Diante do tarifaço imposto pelos Estados Unidos, empresários brasileiros já buscam alternativas para mitigar os impactos das novas taxações. Entre as principais estratégias do setor privado está a diversificação de mercados, com foco em países que já mantêm acordos comerciais com o Brasil. A editora e analista de Economia da CNN Lucinda Pinto comenta o tema ao CNN Prime Time.
Um levantamento realizado pela Agência Brasileira de Promoção de Exportações (ApexBrasil) apontou que Emirados Árabes Unidos, Canadá e Bélgica têm capacidade de absorver parte significativa das importações afetadas pela nova taxa de 25% imposta pelos Estados Unidos.
O mapeamento de oportunidades conduzido pela Apex também inclui países do Mercosul e da Ásia. Para o setor de veículos, que integra a lista de produtos taxados, as alternativas identificadas são Argentina, Austrália e Reino Unido.
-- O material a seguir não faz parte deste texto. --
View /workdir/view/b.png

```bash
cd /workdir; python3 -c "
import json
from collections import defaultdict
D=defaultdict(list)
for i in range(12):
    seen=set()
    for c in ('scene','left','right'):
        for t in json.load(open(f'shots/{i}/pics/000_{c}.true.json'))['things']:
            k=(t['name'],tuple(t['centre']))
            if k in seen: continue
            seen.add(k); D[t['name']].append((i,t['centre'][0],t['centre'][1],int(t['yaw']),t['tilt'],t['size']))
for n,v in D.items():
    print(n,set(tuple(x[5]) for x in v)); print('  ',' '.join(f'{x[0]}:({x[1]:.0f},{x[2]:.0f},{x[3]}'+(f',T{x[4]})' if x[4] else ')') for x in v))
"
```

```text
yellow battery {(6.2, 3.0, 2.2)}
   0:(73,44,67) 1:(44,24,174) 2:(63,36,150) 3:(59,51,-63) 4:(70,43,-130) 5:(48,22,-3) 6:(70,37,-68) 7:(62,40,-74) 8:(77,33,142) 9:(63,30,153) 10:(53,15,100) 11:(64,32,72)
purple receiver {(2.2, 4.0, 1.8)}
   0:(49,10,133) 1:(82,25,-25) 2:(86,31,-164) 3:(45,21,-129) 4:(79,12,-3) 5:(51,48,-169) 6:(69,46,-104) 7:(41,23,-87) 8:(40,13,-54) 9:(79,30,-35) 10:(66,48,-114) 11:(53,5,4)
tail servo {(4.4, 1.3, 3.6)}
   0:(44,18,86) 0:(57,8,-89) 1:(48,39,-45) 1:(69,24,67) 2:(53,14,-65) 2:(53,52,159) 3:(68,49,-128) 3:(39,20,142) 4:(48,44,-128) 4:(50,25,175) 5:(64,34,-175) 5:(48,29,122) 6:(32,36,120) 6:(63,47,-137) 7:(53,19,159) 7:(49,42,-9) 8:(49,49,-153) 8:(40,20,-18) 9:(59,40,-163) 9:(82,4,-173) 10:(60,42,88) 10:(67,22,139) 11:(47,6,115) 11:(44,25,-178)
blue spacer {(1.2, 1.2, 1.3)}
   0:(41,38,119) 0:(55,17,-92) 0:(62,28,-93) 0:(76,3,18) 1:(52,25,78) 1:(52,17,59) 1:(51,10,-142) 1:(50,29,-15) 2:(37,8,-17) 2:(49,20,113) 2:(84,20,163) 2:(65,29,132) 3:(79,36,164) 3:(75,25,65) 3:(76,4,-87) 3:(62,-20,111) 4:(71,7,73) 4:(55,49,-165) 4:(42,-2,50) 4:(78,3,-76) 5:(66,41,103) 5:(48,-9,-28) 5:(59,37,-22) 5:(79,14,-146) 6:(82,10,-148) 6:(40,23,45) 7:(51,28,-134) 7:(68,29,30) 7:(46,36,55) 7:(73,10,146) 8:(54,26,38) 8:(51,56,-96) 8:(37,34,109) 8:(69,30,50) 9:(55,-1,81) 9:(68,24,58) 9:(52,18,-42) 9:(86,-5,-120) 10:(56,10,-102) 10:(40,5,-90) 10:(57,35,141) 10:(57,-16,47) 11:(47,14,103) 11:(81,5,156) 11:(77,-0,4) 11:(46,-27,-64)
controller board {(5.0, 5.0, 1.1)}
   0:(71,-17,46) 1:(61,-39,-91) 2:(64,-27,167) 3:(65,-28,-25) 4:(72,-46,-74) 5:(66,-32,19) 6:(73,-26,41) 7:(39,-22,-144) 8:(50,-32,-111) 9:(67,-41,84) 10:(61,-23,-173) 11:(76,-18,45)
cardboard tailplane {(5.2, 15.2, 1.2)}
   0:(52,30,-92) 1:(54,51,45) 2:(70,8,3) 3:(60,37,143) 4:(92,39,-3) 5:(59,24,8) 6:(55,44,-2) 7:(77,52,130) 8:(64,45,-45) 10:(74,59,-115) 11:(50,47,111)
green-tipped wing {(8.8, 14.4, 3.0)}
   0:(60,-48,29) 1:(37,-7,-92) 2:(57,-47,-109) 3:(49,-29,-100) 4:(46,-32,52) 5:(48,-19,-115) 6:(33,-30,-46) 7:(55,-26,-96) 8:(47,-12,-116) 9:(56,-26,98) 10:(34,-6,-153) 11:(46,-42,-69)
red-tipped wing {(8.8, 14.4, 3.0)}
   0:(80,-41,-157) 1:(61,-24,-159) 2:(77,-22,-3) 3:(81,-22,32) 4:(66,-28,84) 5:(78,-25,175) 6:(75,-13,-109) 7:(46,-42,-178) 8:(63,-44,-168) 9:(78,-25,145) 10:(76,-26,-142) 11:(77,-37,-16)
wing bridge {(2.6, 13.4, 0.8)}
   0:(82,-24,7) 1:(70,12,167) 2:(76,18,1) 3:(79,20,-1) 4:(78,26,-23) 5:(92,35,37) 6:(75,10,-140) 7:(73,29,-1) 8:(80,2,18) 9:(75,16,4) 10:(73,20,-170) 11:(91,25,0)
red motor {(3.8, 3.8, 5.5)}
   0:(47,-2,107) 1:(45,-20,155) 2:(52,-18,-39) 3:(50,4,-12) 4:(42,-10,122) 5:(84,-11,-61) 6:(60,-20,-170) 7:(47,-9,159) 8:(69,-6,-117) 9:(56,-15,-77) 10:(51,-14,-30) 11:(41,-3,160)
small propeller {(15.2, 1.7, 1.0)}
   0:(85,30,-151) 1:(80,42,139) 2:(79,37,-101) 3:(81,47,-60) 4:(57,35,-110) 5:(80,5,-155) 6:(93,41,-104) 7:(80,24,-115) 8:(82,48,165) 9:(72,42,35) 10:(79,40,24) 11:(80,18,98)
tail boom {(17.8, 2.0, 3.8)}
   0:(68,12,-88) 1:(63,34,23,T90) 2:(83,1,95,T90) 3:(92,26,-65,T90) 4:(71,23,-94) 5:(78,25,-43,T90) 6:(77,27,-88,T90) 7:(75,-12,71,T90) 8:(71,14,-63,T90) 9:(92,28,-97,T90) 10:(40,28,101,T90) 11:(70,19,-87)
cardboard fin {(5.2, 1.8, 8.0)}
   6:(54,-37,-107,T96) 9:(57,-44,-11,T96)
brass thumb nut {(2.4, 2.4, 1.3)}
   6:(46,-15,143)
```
Lucinda avalia que, embora o impacto macroeconômico das medidas seja restrito, uma vez que se trata de aproximadamente 3% de tudo que o Brasil exporta, os efeitos vão muito além dessa dimensão.
“A gente tem falado bastante de que o impacto macroeconômico dessas medidas é pequeno, é restrito. O ponto é que o impacto vai muito além disso”, afirmou Lucinda Pinto.
Segundo ela, questões de previsibilidade e a insegurança gerada por esse tipo de ambiente criam o chamado prêmio de risco, levando investidores a adiar ou postergar decisões.